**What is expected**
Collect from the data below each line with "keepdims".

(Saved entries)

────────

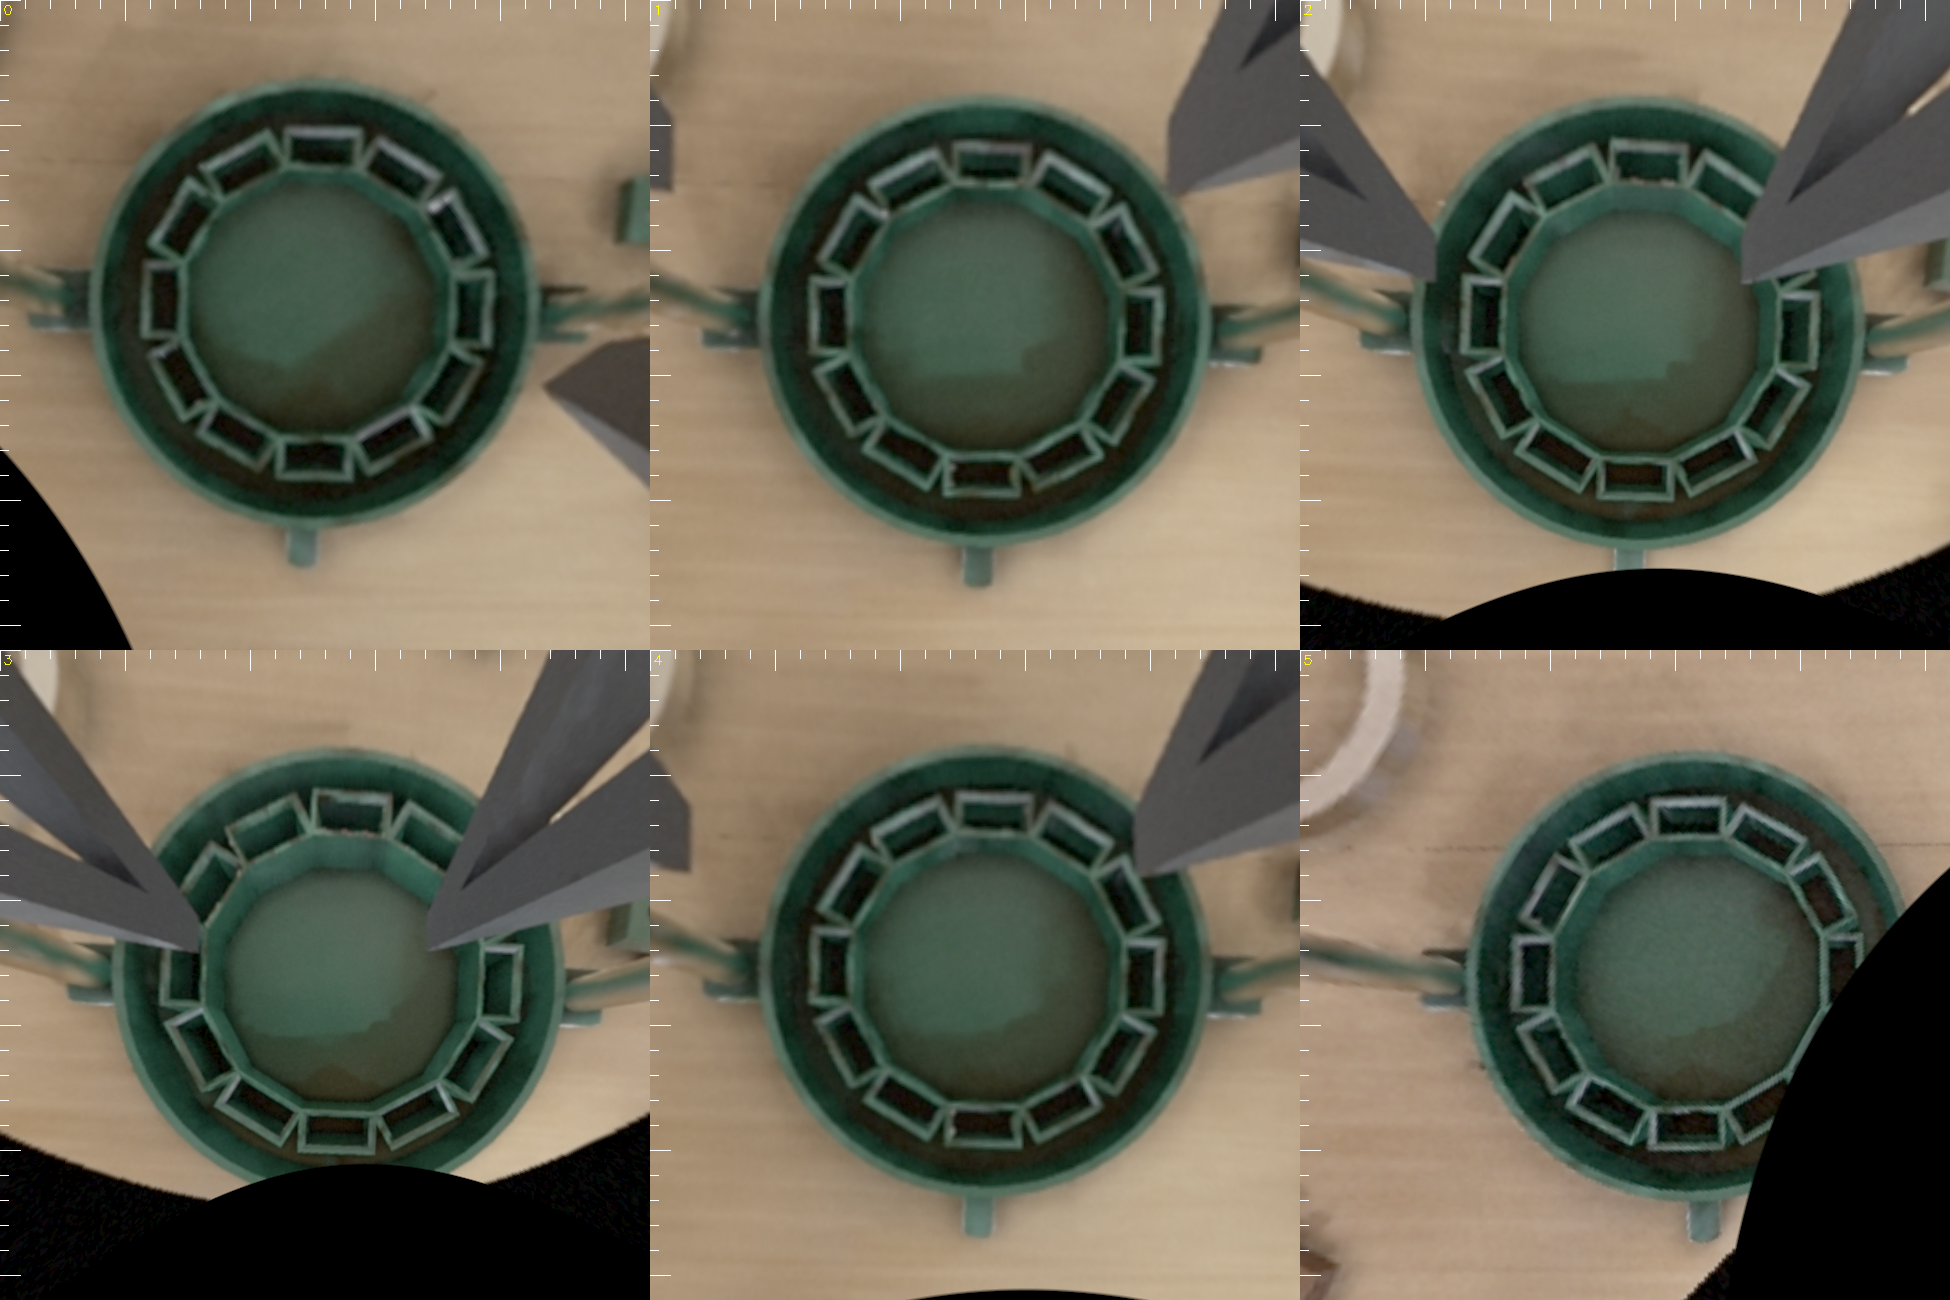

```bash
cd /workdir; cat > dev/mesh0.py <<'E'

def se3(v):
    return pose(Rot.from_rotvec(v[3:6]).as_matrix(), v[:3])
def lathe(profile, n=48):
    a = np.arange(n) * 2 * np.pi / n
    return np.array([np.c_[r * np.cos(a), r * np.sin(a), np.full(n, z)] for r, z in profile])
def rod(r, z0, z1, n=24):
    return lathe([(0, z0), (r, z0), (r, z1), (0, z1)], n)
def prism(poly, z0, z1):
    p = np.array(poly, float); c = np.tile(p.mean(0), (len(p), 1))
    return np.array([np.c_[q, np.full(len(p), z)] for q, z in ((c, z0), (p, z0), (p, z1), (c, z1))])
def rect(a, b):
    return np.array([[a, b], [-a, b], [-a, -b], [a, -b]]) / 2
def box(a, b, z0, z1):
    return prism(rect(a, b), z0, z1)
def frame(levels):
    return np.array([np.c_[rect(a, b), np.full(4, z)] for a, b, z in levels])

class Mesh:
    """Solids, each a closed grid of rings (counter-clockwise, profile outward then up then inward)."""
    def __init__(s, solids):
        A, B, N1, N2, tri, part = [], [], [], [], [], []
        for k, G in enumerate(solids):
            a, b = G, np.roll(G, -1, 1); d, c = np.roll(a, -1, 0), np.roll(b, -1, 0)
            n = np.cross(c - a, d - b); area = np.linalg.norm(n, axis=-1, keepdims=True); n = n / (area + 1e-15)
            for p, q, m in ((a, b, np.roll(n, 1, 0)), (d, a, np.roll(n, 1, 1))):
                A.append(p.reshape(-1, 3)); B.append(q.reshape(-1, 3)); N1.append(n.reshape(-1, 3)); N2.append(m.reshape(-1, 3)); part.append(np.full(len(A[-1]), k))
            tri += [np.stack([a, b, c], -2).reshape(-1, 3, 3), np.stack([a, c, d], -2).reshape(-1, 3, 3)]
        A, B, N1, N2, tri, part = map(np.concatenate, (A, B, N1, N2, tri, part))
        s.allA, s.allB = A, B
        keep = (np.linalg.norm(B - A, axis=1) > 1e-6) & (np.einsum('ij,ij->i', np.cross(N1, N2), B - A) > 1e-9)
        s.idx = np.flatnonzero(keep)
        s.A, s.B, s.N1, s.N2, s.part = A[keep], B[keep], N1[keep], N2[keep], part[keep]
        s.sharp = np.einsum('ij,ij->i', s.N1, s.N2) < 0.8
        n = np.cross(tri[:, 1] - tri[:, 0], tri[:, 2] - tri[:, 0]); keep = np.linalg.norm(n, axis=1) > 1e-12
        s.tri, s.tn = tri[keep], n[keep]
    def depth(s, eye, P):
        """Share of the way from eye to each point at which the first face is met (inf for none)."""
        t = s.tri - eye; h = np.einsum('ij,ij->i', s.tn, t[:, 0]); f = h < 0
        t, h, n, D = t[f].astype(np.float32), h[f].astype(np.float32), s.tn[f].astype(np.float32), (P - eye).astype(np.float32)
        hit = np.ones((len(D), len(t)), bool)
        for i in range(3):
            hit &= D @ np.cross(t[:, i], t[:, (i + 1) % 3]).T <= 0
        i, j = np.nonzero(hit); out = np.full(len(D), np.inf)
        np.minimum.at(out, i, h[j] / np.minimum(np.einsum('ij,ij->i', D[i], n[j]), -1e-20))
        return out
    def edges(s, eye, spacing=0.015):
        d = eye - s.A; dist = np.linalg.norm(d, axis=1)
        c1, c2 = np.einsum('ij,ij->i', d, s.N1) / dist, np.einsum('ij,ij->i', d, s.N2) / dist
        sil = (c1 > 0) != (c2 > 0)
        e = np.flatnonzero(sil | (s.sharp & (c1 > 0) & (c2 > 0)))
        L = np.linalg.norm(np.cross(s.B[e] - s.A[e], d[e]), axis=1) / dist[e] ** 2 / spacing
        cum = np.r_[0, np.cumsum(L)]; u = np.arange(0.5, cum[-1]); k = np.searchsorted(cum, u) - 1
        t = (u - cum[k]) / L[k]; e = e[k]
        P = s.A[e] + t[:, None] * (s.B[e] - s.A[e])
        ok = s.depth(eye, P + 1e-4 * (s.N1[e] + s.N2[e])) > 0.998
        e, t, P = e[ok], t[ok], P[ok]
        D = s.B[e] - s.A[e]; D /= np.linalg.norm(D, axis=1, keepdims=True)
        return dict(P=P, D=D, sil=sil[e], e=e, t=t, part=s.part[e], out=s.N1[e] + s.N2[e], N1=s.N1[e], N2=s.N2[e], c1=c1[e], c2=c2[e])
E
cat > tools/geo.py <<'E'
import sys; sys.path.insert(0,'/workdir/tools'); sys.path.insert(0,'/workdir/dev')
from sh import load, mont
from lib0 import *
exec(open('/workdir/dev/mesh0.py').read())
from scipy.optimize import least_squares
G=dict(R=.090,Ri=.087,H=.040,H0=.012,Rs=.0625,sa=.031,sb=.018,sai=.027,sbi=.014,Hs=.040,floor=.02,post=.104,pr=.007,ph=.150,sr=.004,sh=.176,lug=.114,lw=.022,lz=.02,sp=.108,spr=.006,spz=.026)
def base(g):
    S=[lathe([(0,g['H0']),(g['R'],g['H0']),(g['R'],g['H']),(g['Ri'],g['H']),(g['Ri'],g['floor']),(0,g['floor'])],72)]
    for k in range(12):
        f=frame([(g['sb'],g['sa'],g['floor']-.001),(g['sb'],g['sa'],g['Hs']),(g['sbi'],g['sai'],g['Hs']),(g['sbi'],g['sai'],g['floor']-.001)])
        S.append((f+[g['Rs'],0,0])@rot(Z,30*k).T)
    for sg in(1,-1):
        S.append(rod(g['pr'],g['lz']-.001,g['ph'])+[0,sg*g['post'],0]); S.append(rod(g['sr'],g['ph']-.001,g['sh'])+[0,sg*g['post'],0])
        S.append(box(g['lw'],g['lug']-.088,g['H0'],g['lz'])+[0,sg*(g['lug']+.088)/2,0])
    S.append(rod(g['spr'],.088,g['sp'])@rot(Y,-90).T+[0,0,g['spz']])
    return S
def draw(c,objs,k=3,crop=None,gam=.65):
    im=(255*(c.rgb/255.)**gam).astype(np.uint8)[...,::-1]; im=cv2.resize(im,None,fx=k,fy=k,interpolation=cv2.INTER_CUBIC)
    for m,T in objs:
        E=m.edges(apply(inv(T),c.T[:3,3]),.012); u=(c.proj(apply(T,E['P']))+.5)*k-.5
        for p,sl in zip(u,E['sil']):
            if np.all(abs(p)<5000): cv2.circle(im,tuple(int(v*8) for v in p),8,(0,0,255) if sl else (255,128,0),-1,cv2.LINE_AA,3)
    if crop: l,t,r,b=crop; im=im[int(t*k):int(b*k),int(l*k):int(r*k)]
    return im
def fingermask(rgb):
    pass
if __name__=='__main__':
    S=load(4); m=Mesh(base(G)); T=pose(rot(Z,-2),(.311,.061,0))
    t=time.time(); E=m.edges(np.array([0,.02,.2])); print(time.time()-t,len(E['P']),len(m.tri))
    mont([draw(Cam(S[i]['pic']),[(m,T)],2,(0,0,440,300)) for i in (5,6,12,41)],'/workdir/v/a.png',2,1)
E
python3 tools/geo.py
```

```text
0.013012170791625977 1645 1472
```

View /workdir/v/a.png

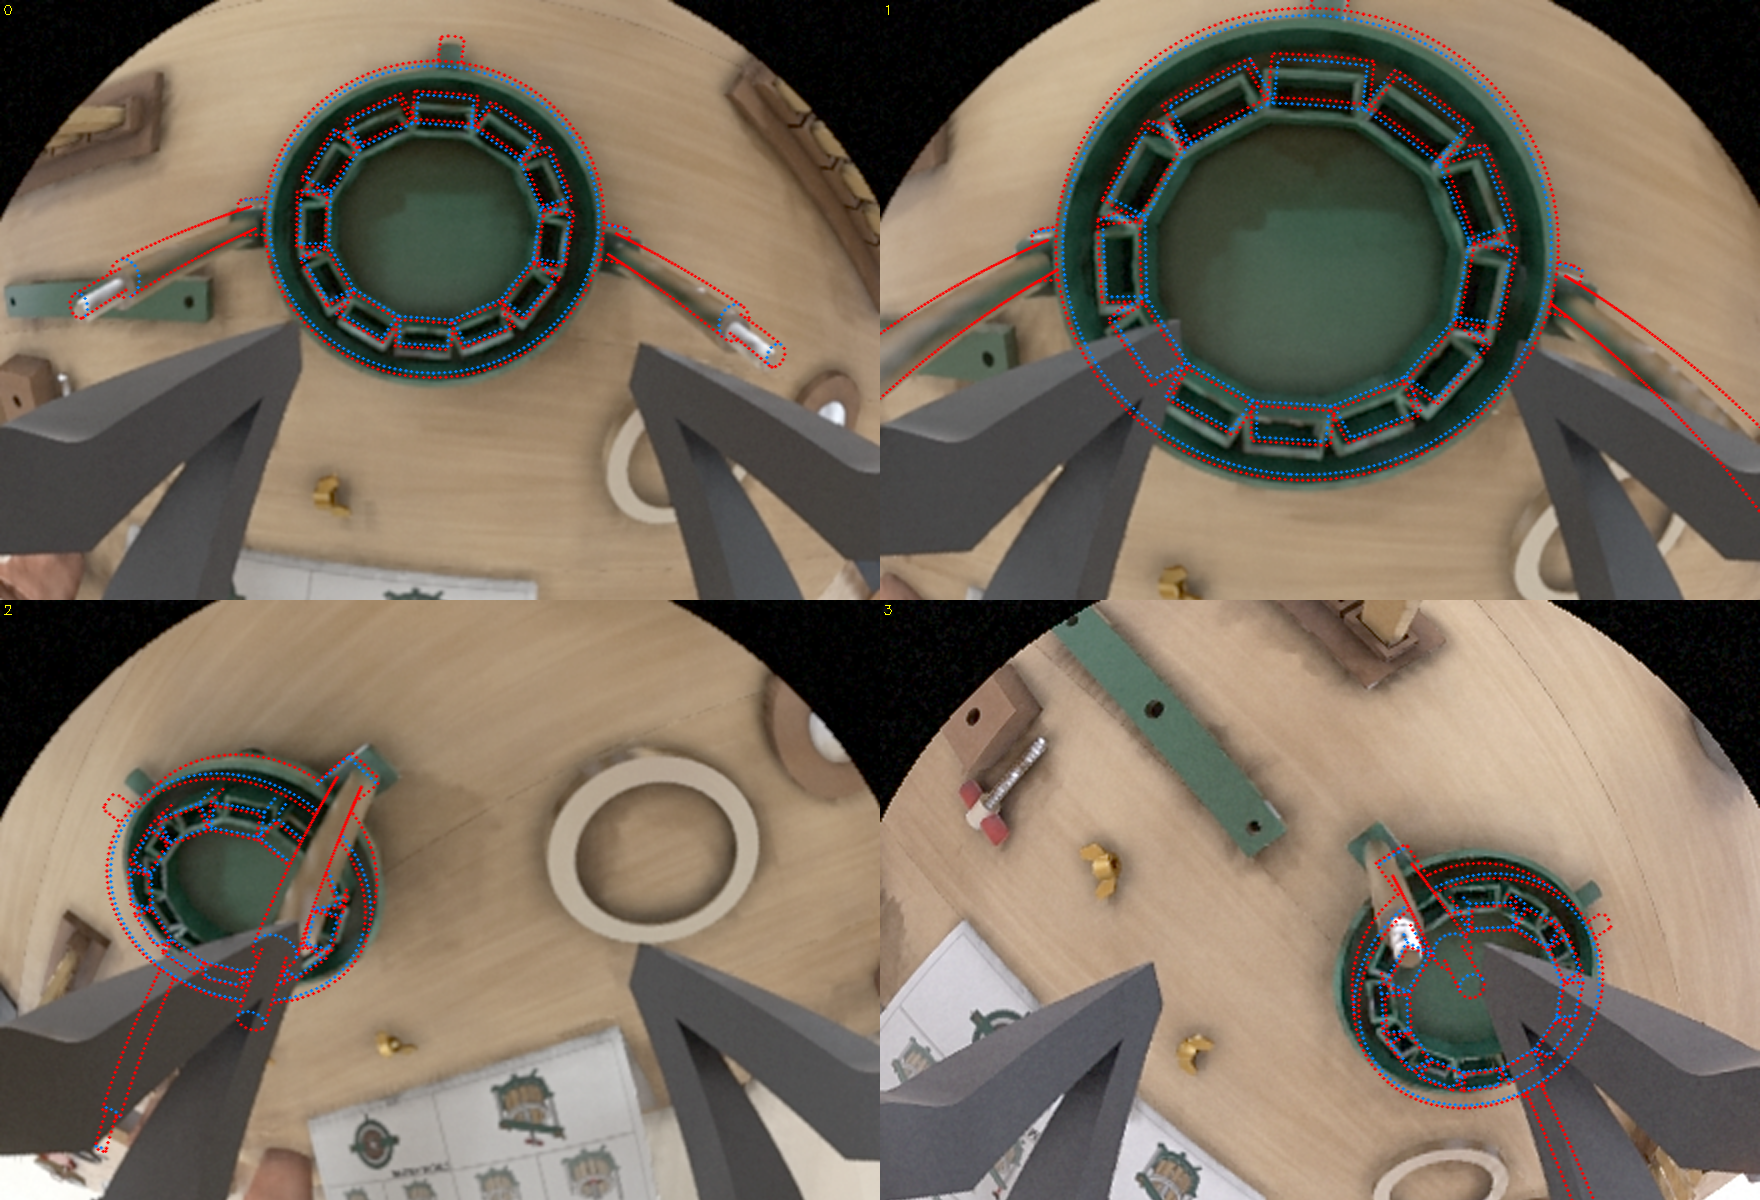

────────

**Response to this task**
            n = np.cross(c - a, d - b); area = np.linalg.norm(n, axis=-1, keepdims=True); n = n / (area + 1e-15)
        D = s.B[e] - s.A[e]; D /= np.linalg.norm(D, axis=1, keepdims=True)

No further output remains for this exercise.